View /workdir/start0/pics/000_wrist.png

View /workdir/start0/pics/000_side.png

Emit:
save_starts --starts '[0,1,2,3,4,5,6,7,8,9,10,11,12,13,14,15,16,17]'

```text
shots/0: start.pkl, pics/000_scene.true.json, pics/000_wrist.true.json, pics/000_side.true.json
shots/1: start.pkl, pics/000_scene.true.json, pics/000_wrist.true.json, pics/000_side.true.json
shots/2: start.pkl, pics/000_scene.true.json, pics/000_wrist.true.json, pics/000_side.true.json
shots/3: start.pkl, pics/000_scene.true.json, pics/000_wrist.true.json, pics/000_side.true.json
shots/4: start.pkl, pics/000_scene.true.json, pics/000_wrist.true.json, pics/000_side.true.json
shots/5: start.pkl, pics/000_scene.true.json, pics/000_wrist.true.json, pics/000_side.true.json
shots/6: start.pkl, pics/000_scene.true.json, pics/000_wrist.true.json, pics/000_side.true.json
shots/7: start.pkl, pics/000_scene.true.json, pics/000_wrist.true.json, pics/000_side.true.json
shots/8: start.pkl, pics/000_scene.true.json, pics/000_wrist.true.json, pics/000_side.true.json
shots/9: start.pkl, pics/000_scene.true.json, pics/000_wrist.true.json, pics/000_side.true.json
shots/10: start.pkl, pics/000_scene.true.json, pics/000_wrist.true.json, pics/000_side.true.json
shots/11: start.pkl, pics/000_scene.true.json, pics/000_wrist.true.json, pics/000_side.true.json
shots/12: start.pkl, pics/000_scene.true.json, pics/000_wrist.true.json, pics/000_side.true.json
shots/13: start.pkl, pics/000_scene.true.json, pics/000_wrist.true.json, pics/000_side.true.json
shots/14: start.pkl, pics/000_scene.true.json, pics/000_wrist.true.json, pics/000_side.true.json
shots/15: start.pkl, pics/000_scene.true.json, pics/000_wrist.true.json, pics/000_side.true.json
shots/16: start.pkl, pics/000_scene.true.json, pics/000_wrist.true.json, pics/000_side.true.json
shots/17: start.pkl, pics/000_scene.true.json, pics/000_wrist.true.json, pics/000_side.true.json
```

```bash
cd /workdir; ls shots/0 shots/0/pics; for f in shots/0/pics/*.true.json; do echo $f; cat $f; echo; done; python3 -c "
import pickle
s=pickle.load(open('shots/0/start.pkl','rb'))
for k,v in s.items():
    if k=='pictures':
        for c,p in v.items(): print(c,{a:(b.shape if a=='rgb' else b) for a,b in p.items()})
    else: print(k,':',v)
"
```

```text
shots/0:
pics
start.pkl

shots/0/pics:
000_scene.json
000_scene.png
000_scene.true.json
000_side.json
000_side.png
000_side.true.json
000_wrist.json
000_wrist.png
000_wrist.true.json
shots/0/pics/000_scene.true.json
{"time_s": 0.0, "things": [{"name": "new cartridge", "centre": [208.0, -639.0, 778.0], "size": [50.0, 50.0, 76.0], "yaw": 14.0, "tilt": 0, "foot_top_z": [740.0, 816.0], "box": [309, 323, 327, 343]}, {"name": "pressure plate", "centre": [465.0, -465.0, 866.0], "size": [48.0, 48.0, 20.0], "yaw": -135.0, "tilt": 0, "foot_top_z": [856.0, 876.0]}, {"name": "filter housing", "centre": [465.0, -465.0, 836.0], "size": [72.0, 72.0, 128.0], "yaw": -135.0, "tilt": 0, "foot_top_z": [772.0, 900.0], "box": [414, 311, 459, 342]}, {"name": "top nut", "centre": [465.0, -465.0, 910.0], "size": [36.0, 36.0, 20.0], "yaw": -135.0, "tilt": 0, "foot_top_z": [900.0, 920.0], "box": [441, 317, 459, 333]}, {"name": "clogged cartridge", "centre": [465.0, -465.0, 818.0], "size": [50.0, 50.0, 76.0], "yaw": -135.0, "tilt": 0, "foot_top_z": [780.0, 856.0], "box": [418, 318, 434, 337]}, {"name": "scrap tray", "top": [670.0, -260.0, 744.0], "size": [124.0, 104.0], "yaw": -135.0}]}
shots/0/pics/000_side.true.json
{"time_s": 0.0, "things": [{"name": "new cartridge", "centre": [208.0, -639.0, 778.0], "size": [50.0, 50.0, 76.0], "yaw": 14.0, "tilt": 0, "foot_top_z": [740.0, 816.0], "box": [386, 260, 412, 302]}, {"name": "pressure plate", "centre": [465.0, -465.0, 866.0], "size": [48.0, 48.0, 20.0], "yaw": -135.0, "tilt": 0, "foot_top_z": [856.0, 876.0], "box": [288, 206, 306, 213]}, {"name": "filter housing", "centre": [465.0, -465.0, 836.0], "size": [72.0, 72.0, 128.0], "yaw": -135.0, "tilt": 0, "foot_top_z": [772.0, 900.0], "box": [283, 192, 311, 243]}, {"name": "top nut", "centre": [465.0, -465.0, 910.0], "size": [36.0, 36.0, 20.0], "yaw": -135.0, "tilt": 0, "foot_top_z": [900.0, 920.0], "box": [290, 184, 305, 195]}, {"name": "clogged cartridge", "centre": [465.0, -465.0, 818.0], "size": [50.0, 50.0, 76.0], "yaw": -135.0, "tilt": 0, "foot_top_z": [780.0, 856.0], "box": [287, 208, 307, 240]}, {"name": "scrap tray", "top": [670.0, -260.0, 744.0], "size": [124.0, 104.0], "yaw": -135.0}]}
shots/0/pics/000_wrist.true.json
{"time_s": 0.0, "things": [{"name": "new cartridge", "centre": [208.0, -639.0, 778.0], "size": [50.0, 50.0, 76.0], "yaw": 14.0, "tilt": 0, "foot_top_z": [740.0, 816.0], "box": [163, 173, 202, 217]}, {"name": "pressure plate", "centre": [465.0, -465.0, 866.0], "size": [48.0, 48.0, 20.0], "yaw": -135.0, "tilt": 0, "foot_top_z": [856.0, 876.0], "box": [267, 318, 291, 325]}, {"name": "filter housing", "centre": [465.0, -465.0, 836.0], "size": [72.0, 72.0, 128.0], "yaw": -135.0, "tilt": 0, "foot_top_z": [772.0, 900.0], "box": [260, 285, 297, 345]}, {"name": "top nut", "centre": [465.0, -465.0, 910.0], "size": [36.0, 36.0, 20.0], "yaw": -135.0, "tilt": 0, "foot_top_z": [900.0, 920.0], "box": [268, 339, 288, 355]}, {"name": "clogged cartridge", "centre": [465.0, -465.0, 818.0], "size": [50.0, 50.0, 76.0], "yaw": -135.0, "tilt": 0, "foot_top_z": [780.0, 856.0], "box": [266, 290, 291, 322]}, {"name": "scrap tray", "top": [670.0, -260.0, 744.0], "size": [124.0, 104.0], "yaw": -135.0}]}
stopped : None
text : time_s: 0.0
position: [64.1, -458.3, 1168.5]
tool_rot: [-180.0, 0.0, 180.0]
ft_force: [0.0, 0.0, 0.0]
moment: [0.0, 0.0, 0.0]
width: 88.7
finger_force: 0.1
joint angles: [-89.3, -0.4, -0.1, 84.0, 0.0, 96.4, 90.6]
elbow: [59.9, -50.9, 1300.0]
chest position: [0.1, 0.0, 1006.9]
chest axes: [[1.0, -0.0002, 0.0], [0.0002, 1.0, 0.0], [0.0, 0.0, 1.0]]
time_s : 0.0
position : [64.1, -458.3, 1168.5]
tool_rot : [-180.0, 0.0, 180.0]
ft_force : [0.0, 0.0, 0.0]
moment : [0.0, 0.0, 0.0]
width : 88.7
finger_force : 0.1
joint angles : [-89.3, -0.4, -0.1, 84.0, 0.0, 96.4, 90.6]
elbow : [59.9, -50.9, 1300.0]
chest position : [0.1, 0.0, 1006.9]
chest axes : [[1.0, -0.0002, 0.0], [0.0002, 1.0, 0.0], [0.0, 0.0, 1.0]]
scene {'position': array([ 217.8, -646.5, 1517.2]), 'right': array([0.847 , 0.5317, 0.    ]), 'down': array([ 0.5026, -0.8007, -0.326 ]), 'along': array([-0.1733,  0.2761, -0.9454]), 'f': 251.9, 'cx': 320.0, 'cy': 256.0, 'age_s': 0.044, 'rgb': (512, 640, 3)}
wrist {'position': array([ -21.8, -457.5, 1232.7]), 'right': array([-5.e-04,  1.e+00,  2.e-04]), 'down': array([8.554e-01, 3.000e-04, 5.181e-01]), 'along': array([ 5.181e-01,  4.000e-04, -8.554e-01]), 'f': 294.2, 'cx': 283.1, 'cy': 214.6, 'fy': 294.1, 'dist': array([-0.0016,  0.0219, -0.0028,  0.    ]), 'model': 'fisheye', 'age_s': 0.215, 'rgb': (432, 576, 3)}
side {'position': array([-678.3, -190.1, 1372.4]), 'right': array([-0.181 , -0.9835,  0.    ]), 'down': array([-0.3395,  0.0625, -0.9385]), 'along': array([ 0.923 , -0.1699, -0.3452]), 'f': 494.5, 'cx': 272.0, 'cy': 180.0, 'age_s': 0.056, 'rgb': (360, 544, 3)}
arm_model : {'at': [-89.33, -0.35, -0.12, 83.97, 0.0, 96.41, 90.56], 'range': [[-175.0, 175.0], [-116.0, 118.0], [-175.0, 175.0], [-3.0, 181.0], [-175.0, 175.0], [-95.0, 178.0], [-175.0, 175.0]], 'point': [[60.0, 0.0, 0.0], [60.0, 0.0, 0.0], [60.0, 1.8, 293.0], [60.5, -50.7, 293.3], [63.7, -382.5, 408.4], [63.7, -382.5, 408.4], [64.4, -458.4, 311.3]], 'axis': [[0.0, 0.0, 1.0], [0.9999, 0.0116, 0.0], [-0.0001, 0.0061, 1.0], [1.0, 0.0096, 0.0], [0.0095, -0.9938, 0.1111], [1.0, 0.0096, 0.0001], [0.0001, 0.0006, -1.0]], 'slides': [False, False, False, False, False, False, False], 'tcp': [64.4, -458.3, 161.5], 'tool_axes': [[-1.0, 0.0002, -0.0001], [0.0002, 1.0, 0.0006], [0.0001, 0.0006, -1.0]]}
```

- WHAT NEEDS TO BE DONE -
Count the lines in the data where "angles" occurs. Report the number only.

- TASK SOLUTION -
2